12   TYPE OF REPORTING PERSON (SEE INSTRUCTIONS)

     IN





     This Amendment No. 2 to Schedule 13G for for Biotransplant Incorporated,
a Delaware corporation (the "Company"), amends a Schedule 13G, originally
dated December 31, 1996, as amended December 31, 2000, with respect to the
Common Stock, par value $0.01 per share (the "Shares"), of the Company
beneficially owned by Rho Capital Partners, Inc., Joshua Ruch, Habib Kairouz
and Mark Leschly, as follows below.  This Amendment is filed to amend Items
2(a), 2(b), 2(c), 4 and 5, as of December 31, 2001, as contained in the
statement on Schedule 13G as most recently amended.


     Item 1.  No amendment

     Item 2.  Identity of Persons Filing.

      (a)  This Statement is being filed by Rho Capital Partners, Inc.
(formerly known as Rho Management Company, Inc., hereinafter "Rho"), a New
York corporation, and its shareholders Joshua Ruch, Habib Kairouz and Mark
Leschly.  Rho serves as investment advisor to a number of investment vehicles,
and in such capacity may be deemed to exercise investment and voting control
over Shares registered in the names of such vehicles.  Joshua Ruch, Habib
Kairouz and Mark Leschly may be deemed to have shared authority over the
Shares reported by Rho herein.

      (b)-(c)  Rho is a New York corporation, with its address at 152 West
57th Street, 23rd Floor, New York, New York 10019.

      Mr. Ruch is a citizen of the Republic of South Africa, with his address
c/o Rho, 152 West 57th Street, 23rd Floor, New York, New York 10019.

     Mr. Kairouz is a citizen of Canada, with his address c/o Rho, 152 West
57th Street, 23rd Floor, New York, New York 10019.

     Mr.
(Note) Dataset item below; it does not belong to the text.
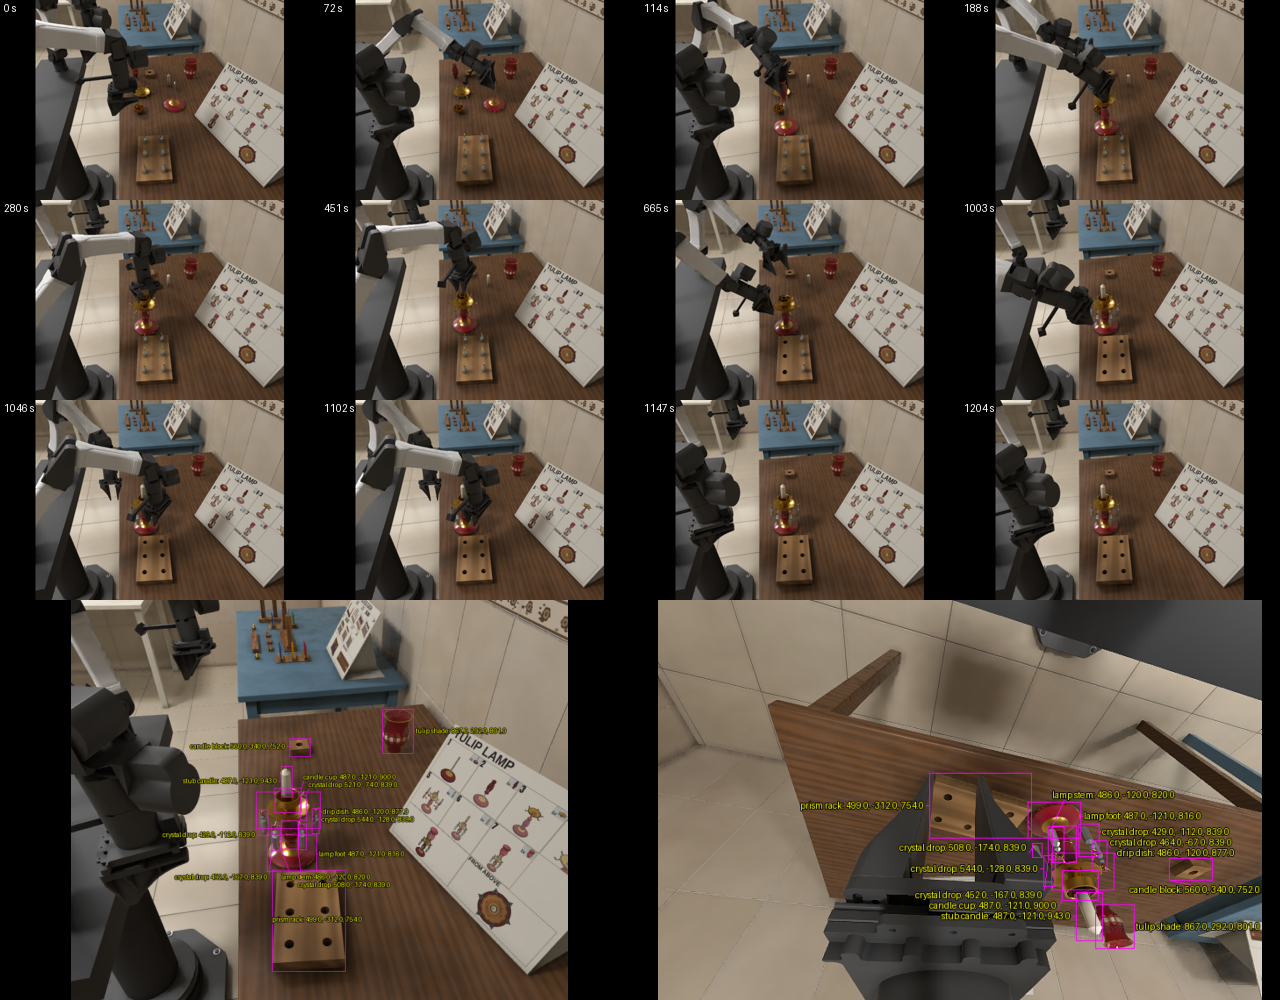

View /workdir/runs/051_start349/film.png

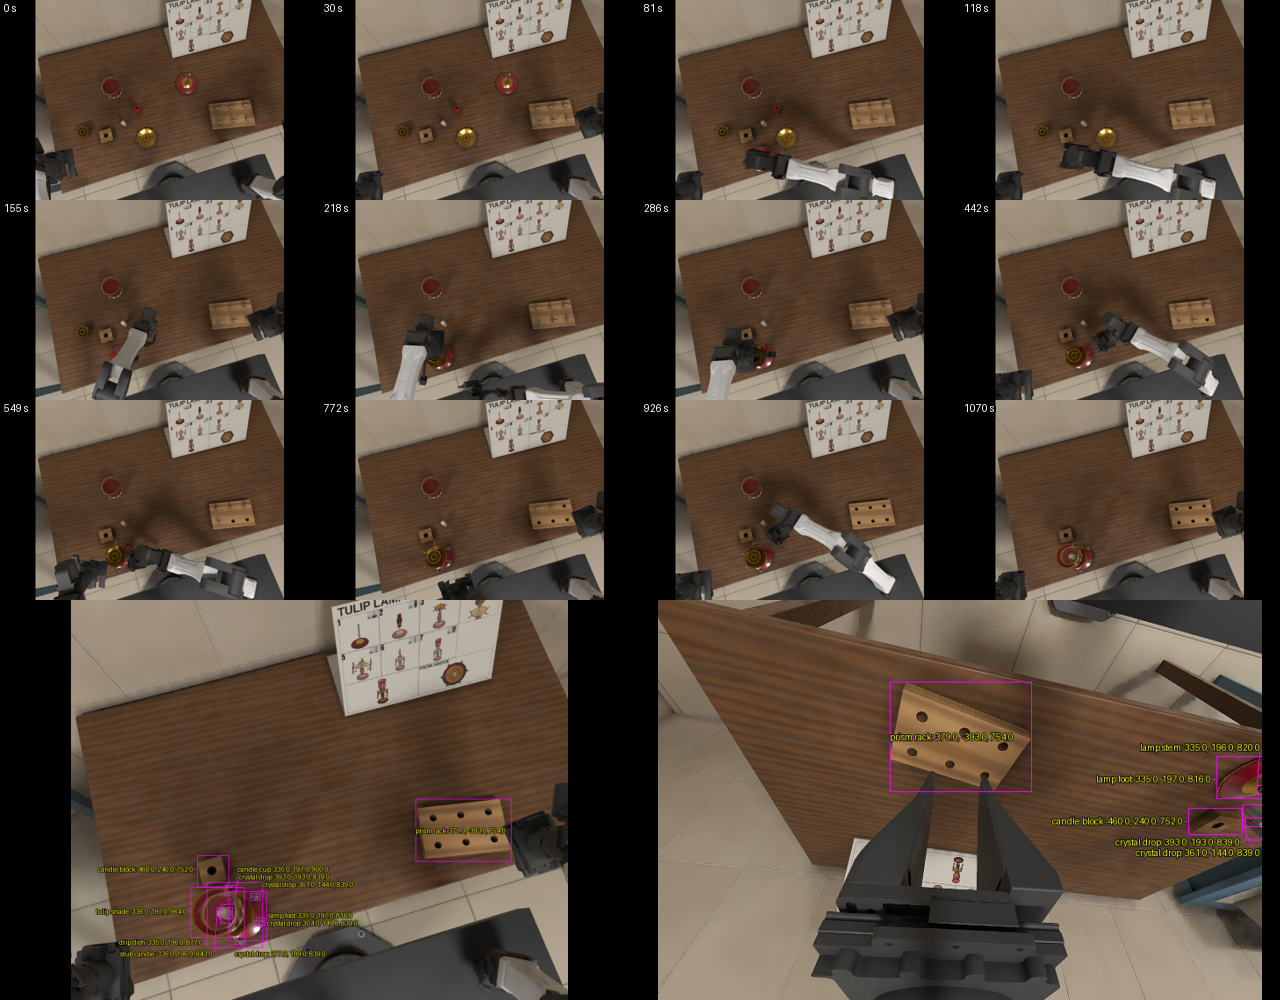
Leschly is a citizen of the Kingdom of Denmark, with his address c/o
Rho, 152 West 57th Street, 23rd Floor, New York, New York 10019.

     Items 2(d) - 3.  No amendment.

     Item 4.  Ownership

     See cover page for each reporting person.

      As the ultimate holder of voting and investment authority over the
Shares owned by its investment advisory clients, Rho may be deemed, for
purposes of Rule 13d-3 under the Securities Exchange Act of 1934, as amended,
to be the beneficial owner of 863,770 Shares reported hereby, constituting
4.1% of the Company's outstanding shares reported as of the date of the
Company's most recently filed Form 10-Q.

     As stockholders of Rho, Joshua Ruch, Habib Kairouz and Mark Leschly may
be deemed to share investment and voting control over the Shares reported
herein by Rho.  Accordingly, each of Messrs. Ruch, Kairouz and Leschly may be
deemed to be the beneficial owner of the 863,770 Shares reported by Rho
hereunder, constituting 4.1% of the Company's shares outstanding as of the
date of the Company's most recently filed Form 10-Q.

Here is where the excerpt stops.